Smallwood rightly notes that mainstream journalism has to come up with some sort of rules or conventions to deal with this. Perhaps it will be easier when the Internet is a business, and journalists who work for Internet businesses will be journalists and bloggers will be anonymous tipsters. But nothing made every sports medium that covers the NFL or Philadelphia football chase this. They could have said, gosh, there's nothing to this, we would have known, we would have gotten a tip, we Cover the Freaking Eagles! But then they would not have driven traffic to their website from obsessed Eagles fans willing to check 40 websites in 40 minutes to see if Permanent Loser Andy was indeed gone. They would have looked noncompetitive by not reacting to idiocy. Yes, we need to consider the source, not the frequency. But to do that, we need to stop thinking that we are competing with everyone in the world. We are competing with people who do what we do to gain the readership of people who want to follow what we do. Those are our customers. Other customers will go to other types of information. With every person having a printing press, it has to be that way. There are too many options to cover every bet. We have to figure out what customers we can get and what they want, and not be worried about the customers we won't get.

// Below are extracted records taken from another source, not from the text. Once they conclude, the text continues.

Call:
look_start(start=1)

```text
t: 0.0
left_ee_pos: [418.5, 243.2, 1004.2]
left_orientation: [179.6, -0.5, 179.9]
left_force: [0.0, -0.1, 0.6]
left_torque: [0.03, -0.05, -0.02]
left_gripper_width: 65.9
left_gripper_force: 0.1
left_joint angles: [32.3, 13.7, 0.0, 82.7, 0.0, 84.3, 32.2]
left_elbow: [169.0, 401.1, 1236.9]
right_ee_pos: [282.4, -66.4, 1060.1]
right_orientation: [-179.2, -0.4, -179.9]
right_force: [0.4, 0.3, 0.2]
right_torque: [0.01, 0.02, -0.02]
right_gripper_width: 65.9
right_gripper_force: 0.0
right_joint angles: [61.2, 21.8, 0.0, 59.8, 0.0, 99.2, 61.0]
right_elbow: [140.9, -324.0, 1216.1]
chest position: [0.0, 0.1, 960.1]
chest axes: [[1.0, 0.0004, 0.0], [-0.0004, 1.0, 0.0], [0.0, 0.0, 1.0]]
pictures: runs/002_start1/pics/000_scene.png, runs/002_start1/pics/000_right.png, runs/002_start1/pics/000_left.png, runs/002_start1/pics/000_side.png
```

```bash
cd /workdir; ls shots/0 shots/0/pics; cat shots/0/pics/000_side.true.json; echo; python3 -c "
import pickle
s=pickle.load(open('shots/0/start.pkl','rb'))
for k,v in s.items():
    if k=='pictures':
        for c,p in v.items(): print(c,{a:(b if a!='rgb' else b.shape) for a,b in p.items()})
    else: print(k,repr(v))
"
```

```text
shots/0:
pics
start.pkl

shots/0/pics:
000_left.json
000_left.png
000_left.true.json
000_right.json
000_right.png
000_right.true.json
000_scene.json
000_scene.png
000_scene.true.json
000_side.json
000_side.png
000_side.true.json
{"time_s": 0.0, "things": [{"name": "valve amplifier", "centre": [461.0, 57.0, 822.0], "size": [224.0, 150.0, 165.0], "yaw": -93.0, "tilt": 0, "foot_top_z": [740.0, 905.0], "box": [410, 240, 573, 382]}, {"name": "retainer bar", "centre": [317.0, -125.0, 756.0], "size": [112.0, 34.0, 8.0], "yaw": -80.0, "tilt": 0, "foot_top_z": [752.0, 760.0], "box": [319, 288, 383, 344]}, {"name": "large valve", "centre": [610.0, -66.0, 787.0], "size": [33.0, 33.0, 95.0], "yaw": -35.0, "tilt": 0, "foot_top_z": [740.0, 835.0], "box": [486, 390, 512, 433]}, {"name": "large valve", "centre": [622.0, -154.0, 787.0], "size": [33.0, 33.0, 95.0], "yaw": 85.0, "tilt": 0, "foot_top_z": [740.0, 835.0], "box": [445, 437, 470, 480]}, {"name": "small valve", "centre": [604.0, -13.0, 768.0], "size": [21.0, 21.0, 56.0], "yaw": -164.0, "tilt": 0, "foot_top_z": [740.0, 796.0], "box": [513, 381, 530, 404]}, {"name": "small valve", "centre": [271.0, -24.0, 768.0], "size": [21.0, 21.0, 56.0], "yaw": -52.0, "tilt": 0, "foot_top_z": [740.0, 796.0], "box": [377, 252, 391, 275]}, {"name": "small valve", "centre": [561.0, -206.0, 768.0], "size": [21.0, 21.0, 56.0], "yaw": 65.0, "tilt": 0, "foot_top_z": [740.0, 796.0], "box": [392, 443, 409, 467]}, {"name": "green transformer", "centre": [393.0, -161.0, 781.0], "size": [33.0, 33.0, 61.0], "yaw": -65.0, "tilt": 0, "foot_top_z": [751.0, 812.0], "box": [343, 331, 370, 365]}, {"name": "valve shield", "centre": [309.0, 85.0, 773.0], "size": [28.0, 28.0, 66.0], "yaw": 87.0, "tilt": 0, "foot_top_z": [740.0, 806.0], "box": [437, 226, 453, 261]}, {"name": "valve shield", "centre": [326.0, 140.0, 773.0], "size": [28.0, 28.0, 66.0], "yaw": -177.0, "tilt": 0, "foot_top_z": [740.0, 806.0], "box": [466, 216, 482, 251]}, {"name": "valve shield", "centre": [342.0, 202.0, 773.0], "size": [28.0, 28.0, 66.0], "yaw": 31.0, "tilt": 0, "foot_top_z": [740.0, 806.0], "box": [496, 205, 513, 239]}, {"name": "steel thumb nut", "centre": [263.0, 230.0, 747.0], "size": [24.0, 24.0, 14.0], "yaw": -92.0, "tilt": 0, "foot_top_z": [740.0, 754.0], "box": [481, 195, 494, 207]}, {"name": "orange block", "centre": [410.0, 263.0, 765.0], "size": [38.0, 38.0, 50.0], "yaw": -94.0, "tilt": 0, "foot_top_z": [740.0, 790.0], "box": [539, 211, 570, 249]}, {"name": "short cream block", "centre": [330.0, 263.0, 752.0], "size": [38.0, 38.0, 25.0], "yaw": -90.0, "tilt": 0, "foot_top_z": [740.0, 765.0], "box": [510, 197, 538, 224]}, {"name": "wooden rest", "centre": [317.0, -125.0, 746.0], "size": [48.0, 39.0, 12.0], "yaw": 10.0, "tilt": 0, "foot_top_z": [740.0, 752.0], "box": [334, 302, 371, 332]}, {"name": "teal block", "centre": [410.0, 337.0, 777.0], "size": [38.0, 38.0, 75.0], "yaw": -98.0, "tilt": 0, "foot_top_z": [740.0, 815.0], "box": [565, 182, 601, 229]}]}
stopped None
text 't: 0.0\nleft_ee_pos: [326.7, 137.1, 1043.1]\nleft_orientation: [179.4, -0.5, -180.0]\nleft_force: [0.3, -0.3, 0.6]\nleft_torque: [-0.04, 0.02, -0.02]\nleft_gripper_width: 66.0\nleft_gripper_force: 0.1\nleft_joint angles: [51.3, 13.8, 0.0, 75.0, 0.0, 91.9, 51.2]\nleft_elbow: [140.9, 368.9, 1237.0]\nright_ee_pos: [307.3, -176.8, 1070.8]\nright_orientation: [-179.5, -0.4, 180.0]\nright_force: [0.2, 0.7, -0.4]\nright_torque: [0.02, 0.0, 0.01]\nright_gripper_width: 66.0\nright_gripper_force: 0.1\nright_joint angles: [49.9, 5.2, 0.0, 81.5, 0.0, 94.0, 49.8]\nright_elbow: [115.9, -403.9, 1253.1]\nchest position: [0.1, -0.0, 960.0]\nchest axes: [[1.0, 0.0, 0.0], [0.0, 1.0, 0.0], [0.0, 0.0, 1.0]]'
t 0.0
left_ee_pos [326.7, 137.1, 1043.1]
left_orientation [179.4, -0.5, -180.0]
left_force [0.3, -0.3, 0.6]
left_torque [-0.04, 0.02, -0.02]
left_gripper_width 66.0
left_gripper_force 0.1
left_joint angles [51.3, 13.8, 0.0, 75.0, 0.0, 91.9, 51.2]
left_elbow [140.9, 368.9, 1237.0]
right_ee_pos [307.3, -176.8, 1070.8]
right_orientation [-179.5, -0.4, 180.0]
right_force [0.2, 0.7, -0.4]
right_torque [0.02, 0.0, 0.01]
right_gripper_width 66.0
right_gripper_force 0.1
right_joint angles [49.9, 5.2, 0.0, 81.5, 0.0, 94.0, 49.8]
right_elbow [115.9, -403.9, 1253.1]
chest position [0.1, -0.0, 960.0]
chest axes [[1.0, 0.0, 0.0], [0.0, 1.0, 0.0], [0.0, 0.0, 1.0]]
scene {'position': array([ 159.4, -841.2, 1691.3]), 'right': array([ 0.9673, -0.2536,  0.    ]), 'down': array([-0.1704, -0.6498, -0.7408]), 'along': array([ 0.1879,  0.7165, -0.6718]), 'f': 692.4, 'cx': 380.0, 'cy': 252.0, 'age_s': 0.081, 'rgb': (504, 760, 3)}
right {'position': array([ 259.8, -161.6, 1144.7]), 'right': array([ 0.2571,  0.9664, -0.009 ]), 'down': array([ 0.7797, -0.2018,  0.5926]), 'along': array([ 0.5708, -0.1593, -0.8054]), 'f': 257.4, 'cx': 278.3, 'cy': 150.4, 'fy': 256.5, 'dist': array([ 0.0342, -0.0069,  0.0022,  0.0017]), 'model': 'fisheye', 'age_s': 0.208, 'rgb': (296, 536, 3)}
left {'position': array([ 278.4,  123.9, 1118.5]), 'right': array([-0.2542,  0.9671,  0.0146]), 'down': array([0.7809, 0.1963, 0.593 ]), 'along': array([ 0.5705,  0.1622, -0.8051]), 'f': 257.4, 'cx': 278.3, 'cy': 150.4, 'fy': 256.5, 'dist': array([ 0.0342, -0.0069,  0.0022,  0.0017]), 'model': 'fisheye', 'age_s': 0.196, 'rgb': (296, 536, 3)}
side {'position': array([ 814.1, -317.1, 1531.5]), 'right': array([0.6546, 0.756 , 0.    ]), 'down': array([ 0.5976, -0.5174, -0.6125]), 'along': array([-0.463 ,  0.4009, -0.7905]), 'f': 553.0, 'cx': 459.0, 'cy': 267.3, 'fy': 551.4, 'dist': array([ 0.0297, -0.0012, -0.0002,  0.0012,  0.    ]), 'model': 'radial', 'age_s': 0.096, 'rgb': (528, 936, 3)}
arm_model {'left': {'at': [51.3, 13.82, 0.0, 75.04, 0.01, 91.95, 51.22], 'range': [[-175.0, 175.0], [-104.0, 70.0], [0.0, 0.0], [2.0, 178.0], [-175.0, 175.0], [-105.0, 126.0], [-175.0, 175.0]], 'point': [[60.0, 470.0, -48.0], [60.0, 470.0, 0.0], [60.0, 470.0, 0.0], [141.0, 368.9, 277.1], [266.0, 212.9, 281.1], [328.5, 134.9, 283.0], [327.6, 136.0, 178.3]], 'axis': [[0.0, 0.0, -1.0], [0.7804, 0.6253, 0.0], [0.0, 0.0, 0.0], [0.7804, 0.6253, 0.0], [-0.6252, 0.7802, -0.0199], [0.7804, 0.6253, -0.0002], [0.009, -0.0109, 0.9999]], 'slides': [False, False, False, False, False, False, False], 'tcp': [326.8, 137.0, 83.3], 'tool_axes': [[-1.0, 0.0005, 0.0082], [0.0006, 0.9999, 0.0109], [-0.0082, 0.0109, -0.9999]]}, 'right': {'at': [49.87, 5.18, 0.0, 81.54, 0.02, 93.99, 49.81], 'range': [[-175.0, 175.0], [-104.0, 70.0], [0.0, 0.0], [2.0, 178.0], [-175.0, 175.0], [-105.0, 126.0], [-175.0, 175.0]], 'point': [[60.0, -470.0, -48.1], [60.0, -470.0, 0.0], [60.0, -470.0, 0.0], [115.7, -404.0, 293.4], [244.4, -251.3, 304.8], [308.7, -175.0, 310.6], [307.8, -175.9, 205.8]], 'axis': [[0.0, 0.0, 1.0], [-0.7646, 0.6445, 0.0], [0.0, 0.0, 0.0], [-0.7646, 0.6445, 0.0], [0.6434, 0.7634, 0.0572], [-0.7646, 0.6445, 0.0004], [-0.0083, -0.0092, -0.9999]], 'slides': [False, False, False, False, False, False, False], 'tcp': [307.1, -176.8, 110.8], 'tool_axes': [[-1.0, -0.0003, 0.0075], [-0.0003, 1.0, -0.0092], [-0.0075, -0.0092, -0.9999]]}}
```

Mainstream news media also need to note the blogger's initial response when he posted that the whole thing was not just an unsourced rumor, but an unsourced rumor he heard from someone else, not even someone in the Eagles -- "What Fun." This is like the response of the guy who posted the New York harbor tornado photos from 35 years earlier that sucked in NBC -- that he was just doing it for a hoot to get a rise out of his friends. Katie Couric was doubtless wrong for Tweeting that Hosni Mubarak had resigned, when he had not. (On the other hand, UPI used to do this sort of stuff all the time.) Couric wasn't doing it just to get attention. She thought it was a legitimate story. She would not have posted a photo of a years-ago tornado in New York harbor and said it was new just to get a rise out of her friends. The people who do this may have websites and may occasionally post something of interest and possibly of newsworthiness, but they are not journalists. Be watching this case in New Jersey to see if nonjournalists suddenly are defined as if they were. Again, newspapers shot themselves in the foot on this, on the one hand for First Amendment motives and on the other for Web Economy reasons (if we link to you, it will drive traffic), but in doing so again forgot exactly what they are selling. Smallwood is right. We need as a profession to come up with ways to handle this, and that means seeing ourselves as a profession and not just as the equivalent of anyone with a site.